We recently decided to head out early for our regular hike with the dogs. As we are heading outside our property, we hear a pack of coyotes that have taken “residence” not too far from us. It is hard to know exactly where they are because the canyons around us make the sound bounce.
John suggests we wait to take our walk. Meeting one coyote is one thing, meeting a pack of an unknown amount is quite another. I look at the dogs and they are super excited to take their walk. I tell John, let’s go and have the dogs on-leashes.
We begin our walk and up the steep hill with the dogs on-leash as they are perhaps wondering what is up with that. We make it up the hill where visibility to the rest of the ridges in now possible.
A while back, I saw a pack of about 8 coyotes awaiting a storm under a tree. Wow! What a sight. While I saw them, it appeared that perhaps they did not see me as none of them seemed to acknowledge my existence.
Once on the ridge, we scout the area as we can still hear them yipping, yet none in sight. We remove the leashes and we proceed to walk on the ridge away from the coyotes or at least where we think the coyotes are not. I tell John that we should not drop into the wash as we normally do, but to remain on the ridge for the walk.

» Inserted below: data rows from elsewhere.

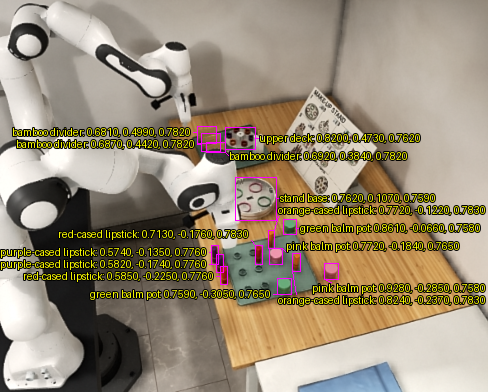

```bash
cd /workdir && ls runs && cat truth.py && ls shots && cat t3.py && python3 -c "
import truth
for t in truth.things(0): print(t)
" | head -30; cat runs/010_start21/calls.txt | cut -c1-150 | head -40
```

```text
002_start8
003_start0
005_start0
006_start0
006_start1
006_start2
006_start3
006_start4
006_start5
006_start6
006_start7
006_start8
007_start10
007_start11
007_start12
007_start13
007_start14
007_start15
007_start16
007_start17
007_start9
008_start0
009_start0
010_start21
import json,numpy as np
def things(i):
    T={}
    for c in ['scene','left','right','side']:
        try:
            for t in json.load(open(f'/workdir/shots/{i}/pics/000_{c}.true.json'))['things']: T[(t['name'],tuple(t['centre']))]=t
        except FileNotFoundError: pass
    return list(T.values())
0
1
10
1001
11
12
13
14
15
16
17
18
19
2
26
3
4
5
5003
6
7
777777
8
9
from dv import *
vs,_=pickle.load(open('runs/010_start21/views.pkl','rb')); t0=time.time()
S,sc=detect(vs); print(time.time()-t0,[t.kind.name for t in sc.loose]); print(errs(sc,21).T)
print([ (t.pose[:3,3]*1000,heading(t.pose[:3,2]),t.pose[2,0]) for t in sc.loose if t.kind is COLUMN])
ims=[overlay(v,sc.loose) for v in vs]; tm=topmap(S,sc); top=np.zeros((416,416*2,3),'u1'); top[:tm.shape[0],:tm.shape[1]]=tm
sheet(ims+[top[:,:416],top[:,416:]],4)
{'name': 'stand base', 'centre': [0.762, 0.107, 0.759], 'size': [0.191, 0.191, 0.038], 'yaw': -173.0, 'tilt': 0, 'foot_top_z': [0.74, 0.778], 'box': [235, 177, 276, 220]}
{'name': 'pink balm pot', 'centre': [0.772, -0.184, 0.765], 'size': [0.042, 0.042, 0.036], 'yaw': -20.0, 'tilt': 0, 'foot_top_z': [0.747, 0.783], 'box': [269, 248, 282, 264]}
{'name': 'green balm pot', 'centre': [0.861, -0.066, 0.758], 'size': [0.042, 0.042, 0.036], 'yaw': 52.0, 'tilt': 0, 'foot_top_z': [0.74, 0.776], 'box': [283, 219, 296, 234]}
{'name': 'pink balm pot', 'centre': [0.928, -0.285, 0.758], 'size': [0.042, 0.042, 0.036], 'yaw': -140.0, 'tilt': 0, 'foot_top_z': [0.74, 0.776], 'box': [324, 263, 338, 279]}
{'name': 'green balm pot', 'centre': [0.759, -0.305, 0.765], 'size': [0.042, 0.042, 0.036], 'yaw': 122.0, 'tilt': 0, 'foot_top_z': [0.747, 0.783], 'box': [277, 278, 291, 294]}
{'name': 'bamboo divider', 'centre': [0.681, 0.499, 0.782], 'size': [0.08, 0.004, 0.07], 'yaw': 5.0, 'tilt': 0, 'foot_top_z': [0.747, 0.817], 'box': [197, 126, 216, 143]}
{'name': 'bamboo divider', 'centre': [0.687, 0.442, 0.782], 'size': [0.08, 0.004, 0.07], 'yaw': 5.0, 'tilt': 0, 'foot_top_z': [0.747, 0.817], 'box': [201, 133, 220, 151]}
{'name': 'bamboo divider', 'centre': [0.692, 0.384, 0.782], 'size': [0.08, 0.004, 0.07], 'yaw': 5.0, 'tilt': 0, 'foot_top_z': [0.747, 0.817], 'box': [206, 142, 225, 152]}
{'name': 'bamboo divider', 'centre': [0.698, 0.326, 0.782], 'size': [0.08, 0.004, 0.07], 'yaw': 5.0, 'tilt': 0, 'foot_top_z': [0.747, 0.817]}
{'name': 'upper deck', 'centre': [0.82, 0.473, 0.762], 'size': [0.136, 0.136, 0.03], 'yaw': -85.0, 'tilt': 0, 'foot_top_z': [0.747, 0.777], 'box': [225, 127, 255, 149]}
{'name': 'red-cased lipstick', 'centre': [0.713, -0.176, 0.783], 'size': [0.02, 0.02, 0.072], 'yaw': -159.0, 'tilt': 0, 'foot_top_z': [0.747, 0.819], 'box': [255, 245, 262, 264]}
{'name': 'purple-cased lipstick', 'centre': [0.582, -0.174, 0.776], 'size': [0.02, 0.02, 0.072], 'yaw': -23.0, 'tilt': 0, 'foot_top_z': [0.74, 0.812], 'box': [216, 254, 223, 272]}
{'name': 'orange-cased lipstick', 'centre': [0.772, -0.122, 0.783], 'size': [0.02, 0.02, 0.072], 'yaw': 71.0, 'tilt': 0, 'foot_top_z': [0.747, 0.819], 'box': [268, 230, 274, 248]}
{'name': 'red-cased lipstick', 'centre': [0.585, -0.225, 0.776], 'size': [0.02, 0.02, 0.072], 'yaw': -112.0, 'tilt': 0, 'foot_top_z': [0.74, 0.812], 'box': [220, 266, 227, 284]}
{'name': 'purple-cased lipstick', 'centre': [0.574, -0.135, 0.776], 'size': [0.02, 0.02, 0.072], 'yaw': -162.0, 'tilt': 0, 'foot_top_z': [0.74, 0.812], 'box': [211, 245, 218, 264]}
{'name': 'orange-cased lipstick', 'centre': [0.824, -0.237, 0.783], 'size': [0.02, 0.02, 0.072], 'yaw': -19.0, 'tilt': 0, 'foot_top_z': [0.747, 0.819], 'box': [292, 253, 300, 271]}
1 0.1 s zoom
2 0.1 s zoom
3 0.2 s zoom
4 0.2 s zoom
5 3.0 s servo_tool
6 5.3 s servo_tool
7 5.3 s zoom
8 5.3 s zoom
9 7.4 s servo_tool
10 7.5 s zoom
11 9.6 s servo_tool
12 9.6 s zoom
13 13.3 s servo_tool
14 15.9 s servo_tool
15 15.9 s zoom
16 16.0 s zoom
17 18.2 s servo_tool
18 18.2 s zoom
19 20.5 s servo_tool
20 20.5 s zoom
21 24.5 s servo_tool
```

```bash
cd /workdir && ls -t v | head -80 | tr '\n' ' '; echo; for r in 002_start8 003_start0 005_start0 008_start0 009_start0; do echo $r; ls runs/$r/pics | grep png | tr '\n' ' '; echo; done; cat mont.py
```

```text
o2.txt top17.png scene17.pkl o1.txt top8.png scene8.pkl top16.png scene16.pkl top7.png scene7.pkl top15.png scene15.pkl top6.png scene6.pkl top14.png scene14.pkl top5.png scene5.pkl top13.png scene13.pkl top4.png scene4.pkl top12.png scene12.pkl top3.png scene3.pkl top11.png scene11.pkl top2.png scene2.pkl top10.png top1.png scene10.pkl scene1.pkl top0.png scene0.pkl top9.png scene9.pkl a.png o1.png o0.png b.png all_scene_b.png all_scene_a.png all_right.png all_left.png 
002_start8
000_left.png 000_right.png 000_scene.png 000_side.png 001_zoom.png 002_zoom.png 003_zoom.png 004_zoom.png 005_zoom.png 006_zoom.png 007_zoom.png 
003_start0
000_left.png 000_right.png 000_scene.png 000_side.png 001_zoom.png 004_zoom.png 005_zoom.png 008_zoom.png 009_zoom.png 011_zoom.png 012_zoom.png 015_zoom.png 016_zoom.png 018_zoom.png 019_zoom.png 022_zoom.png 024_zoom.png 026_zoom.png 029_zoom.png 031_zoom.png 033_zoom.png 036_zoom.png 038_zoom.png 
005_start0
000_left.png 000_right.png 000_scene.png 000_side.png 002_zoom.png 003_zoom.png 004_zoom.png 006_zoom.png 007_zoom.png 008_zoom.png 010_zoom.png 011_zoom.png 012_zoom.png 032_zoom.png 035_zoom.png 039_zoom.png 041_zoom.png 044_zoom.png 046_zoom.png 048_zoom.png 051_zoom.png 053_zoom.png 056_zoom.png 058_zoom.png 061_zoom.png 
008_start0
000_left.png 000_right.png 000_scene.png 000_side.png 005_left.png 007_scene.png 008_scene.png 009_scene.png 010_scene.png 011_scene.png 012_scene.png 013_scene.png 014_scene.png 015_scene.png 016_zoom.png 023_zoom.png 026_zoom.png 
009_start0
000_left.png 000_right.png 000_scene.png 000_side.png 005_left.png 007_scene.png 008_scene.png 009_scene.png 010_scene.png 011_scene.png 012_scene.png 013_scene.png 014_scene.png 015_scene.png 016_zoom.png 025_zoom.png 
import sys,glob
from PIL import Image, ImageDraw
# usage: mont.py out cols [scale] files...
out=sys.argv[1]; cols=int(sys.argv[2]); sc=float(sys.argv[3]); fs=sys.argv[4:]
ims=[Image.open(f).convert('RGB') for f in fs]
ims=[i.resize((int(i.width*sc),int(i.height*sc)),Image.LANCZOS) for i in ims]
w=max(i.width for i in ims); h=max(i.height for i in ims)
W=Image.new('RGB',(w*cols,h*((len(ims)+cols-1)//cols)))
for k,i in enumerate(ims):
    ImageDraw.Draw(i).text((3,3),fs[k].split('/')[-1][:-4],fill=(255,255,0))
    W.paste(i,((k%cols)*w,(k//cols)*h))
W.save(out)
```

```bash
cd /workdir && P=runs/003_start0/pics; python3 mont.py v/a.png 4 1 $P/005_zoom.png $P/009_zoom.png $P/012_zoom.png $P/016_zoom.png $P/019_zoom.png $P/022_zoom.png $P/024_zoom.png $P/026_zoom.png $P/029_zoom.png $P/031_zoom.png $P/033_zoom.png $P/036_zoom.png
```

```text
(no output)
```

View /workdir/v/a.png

Clearly this allows us to scan the area for a coyote versus being on the wash which makes me also feel more vulnerable.
Today, we are also managing the dogs more closely. I ask them to wait until we close the distance between them. I recall them back and set them off again to do their thing.
Once we reached our destination and it’s time to head back, John surprises me by suggesting that we put them again on leashes. Okay, I say thinking that a bit of loose leash walking is not a bad thing either. By now, both dogs are a bit tired and somewhat hot.
Situations like this make me think about the importance of being flexible with our routines when it comes to keeping our dogs safe. Usually this walk means our dogs are loose as they explore an area that is both familiar to them and us, but on occasions like today, where the coyotes are in such close proximity, keeping them on a leash was the right thing to do.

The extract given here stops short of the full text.